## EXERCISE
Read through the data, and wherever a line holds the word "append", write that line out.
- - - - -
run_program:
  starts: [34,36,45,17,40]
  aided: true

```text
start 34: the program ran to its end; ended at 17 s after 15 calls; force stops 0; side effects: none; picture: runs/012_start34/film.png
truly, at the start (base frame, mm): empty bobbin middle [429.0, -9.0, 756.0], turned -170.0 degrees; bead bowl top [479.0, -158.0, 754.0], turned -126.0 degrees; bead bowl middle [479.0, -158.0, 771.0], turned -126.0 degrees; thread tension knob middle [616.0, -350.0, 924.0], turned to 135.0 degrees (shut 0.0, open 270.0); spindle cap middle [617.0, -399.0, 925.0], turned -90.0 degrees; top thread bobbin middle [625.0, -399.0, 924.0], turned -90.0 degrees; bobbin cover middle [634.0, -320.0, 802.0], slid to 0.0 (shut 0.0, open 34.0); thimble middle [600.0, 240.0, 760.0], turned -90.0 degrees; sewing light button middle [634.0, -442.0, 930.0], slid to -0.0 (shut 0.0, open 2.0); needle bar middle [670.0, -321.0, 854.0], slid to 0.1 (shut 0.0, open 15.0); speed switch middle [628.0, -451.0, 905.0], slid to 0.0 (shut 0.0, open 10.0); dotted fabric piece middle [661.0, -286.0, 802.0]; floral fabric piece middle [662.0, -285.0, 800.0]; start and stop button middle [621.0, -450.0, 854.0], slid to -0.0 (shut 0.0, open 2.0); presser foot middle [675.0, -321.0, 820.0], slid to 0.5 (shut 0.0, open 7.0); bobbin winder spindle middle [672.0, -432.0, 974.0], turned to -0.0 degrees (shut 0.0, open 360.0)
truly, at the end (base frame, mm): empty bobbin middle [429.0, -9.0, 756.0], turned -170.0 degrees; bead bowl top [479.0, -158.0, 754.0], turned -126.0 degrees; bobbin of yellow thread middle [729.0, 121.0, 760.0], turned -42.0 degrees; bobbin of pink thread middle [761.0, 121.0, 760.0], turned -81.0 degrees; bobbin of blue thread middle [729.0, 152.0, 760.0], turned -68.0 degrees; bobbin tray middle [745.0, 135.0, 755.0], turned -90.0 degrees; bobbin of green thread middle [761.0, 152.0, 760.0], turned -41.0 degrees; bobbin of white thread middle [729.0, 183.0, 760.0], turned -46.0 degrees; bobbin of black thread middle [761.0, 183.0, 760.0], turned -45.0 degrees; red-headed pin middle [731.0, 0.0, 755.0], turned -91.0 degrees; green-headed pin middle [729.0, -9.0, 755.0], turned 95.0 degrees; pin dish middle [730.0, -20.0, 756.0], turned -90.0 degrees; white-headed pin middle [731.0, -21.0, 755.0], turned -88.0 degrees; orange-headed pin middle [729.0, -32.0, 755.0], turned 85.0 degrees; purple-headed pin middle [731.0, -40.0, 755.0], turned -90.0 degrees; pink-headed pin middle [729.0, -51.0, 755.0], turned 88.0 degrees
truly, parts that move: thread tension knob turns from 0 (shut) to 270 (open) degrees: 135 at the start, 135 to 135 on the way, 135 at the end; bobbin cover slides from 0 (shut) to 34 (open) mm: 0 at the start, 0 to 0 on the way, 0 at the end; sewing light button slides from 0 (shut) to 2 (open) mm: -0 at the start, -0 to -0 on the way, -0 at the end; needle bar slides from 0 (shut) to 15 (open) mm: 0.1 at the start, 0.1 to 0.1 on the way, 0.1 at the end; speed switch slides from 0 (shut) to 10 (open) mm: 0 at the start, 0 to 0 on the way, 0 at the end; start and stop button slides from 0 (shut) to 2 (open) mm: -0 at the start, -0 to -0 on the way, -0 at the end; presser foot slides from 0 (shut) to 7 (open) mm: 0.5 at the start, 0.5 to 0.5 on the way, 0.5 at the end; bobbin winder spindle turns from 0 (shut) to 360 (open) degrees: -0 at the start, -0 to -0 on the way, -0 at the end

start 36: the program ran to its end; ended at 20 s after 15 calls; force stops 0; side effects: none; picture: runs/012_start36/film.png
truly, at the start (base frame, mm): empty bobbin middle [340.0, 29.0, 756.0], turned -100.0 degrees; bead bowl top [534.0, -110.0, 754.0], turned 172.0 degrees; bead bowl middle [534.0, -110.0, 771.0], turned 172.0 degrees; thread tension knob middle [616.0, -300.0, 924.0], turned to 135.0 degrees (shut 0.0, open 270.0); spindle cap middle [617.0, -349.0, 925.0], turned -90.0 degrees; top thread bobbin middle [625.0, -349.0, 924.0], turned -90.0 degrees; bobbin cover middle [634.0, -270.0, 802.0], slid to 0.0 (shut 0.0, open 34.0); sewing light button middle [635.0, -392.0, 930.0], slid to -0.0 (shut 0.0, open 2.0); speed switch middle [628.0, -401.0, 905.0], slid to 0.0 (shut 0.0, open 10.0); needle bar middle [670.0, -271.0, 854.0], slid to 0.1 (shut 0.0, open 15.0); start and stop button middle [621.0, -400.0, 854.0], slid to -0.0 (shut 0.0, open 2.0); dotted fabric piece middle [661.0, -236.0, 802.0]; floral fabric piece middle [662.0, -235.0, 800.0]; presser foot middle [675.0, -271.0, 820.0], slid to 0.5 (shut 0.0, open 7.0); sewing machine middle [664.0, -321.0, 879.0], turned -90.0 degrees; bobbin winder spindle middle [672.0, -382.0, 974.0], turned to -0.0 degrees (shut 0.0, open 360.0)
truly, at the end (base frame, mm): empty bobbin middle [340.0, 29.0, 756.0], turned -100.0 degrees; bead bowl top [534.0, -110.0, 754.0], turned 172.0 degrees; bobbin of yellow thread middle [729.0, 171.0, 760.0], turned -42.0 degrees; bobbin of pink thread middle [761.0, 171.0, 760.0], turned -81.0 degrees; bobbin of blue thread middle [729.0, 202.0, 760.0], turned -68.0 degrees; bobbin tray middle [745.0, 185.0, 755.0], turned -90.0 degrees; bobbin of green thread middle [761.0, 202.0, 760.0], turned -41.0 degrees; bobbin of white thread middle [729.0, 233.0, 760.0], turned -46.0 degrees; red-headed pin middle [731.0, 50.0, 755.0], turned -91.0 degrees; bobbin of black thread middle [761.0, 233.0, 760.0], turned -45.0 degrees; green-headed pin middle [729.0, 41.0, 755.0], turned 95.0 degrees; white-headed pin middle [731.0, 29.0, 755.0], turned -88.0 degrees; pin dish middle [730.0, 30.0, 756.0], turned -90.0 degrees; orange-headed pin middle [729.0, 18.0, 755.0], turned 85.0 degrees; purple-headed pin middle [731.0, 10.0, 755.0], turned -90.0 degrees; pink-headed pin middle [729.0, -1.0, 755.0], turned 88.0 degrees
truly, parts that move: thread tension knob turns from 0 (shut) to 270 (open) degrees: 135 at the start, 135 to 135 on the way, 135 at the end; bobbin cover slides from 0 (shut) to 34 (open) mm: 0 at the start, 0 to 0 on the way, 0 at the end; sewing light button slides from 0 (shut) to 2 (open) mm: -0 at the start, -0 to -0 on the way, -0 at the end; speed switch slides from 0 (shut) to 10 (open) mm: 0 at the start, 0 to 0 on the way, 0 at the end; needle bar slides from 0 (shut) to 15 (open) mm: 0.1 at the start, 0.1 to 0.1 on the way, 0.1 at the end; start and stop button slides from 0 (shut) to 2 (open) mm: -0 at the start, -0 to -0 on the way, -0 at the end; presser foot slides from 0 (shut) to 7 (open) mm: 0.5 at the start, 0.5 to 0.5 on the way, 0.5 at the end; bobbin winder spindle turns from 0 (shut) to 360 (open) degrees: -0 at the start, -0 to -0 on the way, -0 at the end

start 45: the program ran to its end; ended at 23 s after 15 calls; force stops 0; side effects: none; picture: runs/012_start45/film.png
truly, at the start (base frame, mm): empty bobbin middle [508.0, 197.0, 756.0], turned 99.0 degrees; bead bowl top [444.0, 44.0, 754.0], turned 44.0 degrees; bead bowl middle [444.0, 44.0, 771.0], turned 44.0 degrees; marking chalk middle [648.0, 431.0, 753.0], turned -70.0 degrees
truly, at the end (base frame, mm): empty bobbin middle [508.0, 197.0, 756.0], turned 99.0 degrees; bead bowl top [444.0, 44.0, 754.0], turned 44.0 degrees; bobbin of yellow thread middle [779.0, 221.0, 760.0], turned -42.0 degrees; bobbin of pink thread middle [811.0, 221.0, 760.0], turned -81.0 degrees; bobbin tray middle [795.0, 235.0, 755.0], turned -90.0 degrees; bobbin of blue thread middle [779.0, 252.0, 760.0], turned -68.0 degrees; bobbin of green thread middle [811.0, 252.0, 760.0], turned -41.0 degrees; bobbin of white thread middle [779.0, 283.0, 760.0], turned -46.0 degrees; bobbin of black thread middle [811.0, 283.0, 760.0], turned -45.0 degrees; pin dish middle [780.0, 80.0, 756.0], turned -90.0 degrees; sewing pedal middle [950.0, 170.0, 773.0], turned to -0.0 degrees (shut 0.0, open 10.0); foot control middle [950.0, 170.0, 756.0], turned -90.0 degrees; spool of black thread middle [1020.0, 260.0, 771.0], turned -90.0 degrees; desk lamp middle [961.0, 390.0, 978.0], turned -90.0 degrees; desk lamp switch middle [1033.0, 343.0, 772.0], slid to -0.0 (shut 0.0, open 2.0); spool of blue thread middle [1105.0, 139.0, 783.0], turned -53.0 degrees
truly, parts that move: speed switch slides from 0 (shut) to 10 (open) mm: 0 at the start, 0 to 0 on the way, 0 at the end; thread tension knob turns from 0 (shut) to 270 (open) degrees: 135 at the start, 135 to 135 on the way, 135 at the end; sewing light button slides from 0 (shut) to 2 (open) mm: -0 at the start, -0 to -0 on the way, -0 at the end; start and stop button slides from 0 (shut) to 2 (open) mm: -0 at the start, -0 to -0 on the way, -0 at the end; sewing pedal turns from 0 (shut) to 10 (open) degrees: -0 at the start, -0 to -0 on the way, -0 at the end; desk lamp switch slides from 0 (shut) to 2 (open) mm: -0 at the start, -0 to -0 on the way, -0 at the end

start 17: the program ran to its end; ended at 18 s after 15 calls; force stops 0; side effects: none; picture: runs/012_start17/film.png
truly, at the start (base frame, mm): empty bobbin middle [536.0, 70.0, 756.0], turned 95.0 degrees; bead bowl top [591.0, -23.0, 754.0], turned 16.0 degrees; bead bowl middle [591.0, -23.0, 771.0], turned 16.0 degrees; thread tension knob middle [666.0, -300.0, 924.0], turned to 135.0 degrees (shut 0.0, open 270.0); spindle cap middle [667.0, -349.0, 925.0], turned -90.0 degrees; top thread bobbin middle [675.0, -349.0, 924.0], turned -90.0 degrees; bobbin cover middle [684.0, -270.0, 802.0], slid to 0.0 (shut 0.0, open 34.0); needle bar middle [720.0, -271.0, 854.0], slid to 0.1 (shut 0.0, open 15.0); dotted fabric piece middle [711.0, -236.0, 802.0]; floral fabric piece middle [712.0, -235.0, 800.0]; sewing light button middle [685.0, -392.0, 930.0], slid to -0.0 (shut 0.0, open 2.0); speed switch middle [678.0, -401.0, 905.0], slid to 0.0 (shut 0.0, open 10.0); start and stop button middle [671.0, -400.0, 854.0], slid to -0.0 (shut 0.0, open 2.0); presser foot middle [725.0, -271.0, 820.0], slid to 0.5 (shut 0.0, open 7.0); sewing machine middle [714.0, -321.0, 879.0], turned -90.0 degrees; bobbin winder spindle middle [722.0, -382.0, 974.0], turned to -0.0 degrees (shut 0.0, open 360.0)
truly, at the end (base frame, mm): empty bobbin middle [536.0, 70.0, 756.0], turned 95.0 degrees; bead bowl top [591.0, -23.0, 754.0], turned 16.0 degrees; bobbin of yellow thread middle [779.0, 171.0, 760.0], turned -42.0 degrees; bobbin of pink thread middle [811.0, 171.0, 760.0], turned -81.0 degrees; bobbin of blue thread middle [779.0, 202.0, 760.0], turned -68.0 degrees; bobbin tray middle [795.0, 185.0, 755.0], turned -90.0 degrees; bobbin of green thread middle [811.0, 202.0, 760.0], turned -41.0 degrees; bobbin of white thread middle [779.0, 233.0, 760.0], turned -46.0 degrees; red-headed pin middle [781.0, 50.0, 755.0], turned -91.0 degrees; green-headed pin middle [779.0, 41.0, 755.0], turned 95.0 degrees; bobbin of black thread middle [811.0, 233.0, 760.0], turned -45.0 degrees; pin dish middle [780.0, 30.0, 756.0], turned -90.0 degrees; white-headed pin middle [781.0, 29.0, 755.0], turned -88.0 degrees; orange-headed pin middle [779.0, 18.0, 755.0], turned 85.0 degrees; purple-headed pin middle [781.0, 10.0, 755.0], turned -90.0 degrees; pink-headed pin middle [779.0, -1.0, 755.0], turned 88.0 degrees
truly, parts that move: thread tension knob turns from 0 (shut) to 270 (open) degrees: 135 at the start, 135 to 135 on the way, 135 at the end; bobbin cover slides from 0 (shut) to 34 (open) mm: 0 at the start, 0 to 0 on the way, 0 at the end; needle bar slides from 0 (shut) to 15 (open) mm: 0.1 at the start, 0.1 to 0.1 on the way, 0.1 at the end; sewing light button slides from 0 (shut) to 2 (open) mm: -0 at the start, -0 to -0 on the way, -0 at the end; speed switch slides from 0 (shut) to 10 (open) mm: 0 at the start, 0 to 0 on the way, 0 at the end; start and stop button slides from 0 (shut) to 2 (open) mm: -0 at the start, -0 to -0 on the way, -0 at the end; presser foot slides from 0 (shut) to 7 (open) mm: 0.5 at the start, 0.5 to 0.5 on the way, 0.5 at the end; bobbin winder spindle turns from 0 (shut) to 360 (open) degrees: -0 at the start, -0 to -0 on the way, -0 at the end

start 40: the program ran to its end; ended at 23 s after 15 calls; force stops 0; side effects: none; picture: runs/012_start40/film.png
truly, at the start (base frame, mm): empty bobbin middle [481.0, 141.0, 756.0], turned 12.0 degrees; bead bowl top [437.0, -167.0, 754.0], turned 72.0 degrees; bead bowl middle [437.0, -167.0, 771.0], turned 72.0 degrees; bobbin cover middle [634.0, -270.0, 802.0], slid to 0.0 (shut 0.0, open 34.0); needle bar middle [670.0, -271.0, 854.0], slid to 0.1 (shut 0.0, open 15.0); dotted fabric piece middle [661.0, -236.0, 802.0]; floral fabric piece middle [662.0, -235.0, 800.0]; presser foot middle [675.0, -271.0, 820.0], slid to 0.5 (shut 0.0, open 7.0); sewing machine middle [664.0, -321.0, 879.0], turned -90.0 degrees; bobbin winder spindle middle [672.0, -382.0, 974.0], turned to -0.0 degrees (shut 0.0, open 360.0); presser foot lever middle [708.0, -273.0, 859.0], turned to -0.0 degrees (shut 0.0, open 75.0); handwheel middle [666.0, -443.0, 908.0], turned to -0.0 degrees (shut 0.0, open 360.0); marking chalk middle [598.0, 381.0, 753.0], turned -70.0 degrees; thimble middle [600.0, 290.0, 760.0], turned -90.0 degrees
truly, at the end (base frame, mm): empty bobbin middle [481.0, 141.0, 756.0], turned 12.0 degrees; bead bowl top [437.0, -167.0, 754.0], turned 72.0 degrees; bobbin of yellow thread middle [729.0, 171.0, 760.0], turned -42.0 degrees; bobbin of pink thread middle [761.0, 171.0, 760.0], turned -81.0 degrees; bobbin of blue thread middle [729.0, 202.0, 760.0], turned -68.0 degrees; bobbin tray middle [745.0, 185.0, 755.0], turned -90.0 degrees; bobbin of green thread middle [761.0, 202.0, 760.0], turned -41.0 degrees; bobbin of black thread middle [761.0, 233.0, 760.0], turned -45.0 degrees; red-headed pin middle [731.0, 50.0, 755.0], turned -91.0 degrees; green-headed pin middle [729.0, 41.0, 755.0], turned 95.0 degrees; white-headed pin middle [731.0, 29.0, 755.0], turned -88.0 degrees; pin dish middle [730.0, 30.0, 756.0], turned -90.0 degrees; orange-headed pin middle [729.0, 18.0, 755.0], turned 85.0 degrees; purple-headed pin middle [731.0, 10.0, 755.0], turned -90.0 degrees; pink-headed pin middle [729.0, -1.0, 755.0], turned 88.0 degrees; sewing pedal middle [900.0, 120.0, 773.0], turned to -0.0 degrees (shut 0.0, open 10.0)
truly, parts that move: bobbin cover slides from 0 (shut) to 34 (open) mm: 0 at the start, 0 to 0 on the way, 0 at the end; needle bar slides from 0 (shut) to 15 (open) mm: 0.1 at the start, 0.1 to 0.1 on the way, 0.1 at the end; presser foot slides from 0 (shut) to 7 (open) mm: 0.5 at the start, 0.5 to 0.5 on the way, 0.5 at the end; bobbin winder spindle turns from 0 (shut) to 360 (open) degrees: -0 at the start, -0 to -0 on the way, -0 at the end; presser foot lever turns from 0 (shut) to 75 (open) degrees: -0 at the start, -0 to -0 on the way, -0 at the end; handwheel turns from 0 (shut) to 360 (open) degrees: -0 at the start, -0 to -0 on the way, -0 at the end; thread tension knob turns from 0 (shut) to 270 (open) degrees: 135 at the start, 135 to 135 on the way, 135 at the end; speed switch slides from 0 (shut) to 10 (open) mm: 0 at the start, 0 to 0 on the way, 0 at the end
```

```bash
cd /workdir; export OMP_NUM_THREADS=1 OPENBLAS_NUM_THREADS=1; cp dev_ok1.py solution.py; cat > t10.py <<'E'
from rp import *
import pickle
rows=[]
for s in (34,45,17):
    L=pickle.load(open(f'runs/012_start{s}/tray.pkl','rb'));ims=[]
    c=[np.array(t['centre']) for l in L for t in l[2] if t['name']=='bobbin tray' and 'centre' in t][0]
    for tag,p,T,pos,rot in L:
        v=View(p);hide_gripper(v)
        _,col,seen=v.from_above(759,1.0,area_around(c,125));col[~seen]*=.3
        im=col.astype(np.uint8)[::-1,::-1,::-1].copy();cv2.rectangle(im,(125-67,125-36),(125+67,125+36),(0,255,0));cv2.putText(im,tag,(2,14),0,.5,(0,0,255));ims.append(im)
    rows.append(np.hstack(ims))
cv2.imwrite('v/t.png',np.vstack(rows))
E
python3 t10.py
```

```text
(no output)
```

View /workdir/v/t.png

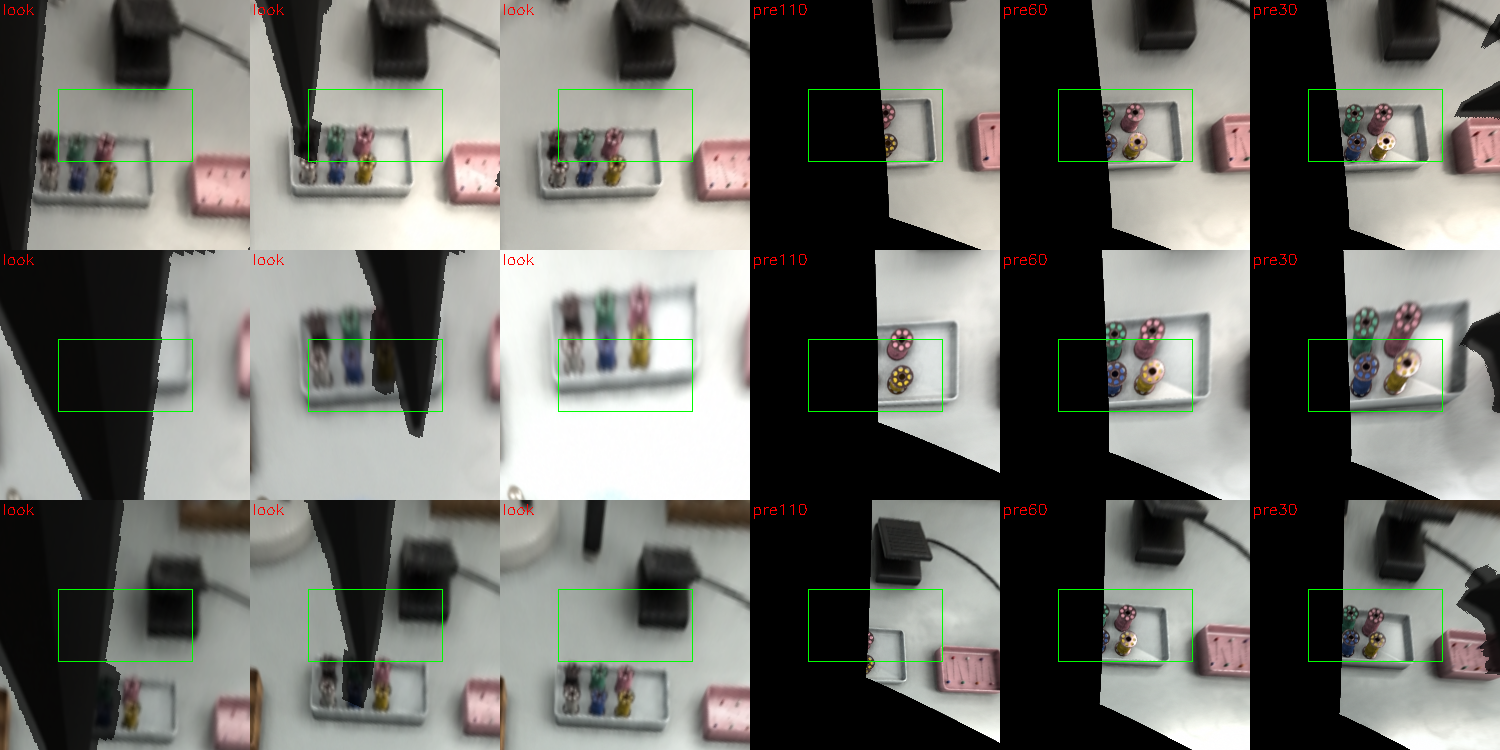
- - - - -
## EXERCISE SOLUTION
        im=col.astype(np.uint8)[::-1,::-1,::-1].copy();cv2.rectangle(im,(125-67,125-36),(125+67,125+36),(0,255,0));cv2.putText(im,tag,(2,14),0,.5,(0,0,255));ims.append(im)
    rows.append(np.hstack(ims))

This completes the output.